Prévenir, détecter et gérer les abus sexuels subis par les enfants – Faut-il parler de ça aux enfants ?“,

écrit par Gérald Brassine.

L’auteur nous dit au début de ce chapitre: (p 67)

“Mon propos concerne essentiellement les domaines relationnels et affectifs de l’entourage familial.”

Dans les avant-propos du livre, il clarifie les raisons :

“Parce que je sus psychothérapeute et pas juriste, je n’aborde que l’aspect privé de la question de la pédophilie.  Mes propositions ne remplacent en rien les démarche à entreprendre auprès des autorités judiciaires pour dénoncer des faits avérés.” (p.12)

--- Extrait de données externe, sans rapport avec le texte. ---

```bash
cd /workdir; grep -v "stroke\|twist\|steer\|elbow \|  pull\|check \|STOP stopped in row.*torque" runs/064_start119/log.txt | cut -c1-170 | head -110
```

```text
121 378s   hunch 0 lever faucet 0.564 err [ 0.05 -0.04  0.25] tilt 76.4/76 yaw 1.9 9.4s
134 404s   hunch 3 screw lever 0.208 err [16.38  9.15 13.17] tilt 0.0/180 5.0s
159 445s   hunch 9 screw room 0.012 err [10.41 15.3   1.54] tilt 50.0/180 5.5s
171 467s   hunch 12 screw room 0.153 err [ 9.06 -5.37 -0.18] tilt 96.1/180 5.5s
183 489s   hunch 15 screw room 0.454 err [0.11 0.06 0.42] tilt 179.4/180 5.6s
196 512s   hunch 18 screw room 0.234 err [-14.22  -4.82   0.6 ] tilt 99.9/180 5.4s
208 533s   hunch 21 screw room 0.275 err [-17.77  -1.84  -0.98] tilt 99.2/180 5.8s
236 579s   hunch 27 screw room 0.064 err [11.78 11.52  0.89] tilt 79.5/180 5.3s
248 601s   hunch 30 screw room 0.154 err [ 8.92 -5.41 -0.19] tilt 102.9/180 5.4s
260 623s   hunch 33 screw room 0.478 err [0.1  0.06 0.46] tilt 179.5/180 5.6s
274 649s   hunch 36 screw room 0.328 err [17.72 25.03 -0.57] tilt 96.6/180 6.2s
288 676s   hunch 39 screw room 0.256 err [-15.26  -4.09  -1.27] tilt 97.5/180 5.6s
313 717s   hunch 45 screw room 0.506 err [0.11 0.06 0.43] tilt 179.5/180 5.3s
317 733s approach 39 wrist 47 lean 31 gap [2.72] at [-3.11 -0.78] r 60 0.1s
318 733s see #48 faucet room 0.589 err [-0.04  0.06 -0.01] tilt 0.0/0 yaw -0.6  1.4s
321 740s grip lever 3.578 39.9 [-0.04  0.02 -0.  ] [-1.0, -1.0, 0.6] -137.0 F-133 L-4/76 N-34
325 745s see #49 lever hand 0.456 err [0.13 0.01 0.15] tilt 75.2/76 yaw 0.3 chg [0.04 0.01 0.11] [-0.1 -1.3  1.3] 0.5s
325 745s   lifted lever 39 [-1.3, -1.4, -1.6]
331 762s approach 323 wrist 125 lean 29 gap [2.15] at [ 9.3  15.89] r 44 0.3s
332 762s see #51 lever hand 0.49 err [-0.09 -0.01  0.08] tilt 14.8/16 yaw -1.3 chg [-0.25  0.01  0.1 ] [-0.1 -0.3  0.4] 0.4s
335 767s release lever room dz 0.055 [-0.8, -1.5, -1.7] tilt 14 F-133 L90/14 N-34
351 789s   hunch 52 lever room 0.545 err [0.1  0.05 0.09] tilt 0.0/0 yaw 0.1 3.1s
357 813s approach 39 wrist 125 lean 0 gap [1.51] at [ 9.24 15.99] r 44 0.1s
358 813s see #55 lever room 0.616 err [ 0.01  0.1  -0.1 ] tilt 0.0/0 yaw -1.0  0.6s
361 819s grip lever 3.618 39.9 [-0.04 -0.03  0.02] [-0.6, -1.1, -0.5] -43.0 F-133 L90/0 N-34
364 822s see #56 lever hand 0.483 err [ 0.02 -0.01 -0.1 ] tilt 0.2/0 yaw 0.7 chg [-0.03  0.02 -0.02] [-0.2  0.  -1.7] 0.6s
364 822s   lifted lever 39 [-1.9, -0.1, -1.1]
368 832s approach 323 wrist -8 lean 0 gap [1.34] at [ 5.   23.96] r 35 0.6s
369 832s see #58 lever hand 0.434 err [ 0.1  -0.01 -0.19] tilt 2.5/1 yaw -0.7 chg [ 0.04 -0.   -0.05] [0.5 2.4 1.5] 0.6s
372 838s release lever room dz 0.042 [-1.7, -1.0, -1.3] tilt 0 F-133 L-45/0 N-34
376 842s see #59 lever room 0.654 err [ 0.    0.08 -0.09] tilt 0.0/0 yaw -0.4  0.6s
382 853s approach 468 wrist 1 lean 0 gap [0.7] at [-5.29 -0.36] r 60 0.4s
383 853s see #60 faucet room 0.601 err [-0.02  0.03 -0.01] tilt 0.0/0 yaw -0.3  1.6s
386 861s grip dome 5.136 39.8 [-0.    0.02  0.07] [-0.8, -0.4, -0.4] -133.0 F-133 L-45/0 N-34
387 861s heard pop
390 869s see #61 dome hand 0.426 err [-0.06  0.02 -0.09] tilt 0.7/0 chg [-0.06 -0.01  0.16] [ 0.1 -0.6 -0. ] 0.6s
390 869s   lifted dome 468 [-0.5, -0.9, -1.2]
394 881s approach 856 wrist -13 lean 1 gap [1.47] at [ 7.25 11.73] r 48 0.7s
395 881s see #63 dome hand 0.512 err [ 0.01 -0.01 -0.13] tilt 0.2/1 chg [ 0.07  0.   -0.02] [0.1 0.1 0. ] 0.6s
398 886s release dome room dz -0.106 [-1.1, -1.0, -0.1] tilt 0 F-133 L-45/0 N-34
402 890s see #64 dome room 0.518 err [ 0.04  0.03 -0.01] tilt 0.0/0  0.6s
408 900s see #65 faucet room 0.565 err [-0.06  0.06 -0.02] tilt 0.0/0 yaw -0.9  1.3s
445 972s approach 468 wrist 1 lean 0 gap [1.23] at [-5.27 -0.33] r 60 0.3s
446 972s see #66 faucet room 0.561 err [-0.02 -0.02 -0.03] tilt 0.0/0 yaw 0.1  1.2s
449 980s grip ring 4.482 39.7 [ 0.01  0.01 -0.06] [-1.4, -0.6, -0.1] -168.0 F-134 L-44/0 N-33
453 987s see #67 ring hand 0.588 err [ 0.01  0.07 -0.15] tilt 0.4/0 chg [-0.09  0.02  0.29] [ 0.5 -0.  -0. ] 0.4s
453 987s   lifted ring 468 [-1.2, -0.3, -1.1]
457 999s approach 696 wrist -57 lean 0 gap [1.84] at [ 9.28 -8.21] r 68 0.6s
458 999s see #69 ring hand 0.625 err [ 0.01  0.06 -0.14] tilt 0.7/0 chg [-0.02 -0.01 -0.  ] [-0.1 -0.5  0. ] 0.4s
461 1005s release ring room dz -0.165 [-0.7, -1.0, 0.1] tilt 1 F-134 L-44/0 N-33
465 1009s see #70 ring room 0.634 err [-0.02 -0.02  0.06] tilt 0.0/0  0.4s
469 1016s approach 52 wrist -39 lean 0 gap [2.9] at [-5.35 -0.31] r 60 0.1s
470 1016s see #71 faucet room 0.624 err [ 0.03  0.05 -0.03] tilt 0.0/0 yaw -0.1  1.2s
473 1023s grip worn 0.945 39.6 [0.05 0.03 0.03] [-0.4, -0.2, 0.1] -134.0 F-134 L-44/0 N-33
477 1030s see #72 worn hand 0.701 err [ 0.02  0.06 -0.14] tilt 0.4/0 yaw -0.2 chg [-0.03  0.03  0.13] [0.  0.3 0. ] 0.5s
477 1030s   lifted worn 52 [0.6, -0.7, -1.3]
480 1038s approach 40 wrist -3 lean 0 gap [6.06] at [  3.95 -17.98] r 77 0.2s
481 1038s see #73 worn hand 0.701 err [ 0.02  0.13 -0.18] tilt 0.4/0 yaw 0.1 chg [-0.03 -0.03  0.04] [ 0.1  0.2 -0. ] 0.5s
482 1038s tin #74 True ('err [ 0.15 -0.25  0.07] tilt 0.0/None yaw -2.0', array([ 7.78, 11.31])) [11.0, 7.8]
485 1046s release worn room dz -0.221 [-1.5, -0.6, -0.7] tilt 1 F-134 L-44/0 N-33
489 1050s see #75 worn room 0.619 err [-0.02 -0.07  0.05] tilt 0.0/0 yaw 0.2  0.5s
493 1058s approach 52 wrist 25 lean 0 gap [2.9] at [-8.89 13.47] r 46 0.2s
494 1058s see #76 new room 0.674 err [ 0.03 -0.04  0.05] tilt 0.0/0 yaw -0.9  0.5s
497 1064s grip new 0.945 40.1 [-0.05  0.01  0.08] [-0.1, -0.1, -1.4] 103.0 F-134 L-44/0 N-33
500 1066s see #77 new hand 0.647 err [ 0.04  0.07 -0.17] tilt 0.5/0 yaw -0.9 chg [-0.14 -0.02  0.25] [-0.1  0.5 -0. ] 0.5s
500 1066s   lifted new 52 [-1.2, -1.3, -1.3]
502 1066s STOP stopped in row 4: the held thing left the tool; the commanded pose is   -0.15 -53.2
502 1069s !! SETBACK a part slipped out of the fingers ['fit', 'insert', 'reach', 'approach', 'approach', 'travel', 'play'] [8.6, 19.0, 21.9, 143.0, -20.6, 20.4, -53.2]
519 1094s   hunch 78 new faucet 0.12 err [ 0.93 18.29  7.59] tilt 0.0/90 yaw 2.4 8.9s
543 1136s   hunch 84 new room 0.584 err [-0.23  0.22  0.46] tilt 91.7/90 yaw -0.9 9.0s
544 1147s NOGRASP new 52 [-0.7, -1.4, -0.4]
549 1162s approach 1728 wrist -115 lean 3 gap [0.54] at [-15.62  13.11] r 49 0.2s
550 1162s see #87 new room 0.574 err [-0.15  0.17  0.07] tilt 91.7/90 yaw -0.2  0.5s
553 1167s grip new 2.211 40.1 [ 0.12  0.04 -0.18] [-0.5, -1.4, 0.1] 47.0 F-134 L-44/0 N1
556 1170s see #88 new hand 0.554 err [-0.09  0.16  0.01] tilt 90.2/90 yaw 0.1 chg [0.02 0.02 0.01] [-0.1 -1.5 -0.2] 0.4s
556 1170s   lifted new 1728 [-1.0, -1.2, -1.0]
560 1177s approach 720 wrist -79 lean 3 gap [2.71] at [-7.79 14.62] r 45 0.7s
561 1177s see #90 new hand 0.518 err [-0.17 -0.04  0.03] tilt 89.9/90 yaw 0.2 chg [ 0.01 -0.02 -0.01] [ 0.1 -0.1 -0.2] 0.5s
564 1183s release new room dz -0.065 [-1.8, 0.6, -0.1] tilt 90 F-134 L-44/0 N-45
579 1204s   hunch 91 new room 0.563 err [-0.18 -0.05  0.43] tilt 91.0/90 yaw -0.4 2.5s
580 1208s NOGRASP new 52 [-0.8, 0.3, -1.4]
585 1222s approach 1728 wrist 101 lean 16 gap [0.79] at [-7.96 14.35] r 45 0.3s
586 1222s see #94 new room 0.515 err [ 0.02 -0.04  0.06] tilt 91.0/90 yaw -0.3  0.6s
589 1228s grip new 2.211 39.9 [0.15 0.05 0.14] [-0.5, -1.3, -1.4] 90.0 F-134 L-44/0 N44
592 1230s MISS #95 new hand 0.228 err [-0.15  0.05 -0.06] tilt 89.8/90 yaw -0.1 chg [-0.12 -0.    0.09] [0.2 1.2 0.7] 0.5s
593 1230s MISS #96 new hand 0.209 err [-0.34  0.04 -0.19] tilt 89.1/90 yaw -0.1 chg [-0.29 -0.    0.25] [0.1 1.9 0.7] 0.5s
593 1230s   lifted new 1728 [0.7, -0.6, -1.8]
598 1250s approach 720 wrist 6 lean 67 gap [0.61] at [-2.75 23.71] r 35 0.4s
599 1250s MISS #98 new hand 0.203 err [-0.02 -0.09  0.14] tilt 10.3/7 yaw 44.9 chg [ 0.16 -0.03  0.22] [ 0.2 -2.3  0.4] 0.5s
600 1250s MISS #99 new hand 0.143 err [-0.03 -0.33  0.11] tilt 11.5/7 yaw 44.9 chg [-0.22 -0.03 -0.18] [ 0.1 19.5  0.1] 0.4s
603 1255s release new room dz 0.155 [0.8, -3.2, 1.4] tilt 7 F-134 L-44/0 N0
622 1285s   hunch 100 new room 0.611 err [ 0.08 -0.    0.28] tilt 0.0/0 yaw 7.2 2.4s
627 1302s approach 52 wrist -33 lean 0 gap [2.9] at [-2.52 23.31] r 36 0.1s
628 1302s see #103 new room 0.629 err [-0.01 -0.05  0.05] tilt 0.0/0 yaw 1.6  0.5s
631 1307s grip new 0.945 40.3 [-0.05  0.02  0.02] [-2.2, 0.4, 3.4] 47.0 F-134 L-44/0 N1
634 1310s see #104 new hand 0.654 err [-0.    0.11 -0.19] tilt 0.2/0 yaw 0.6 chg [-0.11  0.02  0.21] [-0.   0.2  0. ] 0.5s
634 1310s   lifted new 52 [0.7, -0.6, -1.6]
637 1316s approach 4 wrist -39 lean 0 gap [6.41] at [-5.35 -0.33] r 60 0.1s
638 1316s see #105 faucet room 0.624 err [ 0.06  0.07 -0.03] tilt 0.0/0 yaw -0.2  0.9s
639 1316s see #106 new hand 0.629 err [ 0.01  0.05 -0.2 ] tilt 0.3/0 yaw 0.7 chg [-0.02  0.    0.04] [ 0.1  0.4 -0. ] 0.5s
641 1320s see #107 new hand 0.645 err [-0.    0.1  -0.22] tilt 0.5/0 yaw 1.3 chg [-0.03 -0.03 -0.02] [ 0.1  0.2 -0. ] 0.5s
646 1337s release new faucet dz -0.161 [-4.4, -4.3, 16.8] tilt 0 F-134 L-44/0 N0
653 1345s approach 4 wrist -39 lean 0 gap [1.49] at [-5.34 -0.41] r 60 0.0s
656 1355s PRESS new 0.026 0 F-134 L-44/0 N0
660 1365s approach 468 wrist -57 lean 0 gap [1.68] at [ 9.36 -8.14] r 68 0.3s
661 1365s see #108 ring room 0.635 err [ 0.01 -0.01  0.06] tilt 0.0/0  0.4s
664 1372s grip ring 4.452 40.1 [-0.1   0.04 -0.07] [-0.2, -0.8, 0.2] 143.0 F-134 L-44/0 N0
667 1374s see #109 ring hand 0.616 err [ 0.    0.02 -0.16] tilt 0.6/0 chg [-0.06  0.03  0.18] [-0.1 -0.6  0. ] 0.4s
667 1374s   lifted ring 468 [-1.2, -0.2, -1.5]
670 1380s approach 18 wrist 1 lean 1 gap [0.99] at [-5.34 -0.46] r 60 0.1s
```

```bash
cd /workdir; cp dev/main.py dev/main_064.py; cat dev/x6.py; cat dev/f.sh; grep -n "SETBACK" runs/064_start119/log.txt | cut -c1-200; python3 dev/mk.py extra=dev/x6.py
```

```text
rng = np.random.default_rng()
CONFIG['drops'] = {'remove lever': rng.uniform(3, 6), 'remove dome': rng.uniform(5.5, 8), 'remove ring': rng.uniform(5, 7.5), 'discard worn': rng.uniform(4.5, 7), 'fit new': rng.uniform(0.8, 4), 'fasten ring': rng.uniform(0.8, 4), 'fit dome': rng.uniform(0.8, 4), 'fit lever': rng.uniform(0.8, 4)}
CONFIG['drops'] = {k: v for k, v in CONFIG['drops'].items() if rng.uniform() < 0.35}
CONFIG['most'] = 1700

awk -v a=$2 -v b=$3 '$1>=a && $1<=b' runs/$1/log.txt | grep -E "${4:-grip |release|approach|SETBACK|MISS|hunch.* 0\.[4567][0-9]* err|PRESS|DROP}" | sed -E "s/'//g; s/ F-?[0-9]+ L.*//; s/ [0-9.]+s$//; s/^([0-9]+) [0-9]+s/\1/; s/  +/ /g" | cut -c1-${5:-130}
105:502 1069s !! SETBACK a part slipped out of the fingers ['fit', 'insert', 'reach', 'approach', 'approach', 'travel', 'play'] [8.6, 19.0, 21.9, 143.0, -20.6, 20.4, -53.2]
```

En essayant de résumer ce chapitre en un article, je me suis trouvée face à une tâche bien difficile : Chaque ‘un de ces 40 pages était rempli des informations et explications que j’estime de grande valeur pour traiter avec ce thème et gérer une situation d’abus.
J’ai alors décider de limiter cet article aux facettes très pratique.
Si vous vous y trouvez dans une situation d’abus qu’il faut gérer, cet article vous donneras quelques idées, vous mettra sur une piste. Je vous conseille vivement de lire ce petit livre pour vous plonger plus profonde dans ces informations et réflexions faite par l’auteur.
Il dit dans l’avant-propos : (p.10)

“Les propos que je présente ici ne se reposent pas sur des points de vue théoriques ; elles sont le fruit lentement mûri de plus de 25ans passées au contact d’enfants et adolescentes victimes d’abus sexuels, ou d’adulte vivant avec cet ancien traumatisme. Ce sont 25 années d’expérience dans l’accompagnement psychologique et l’aide aux victimes à prendre un nouveau départ dans la vie.”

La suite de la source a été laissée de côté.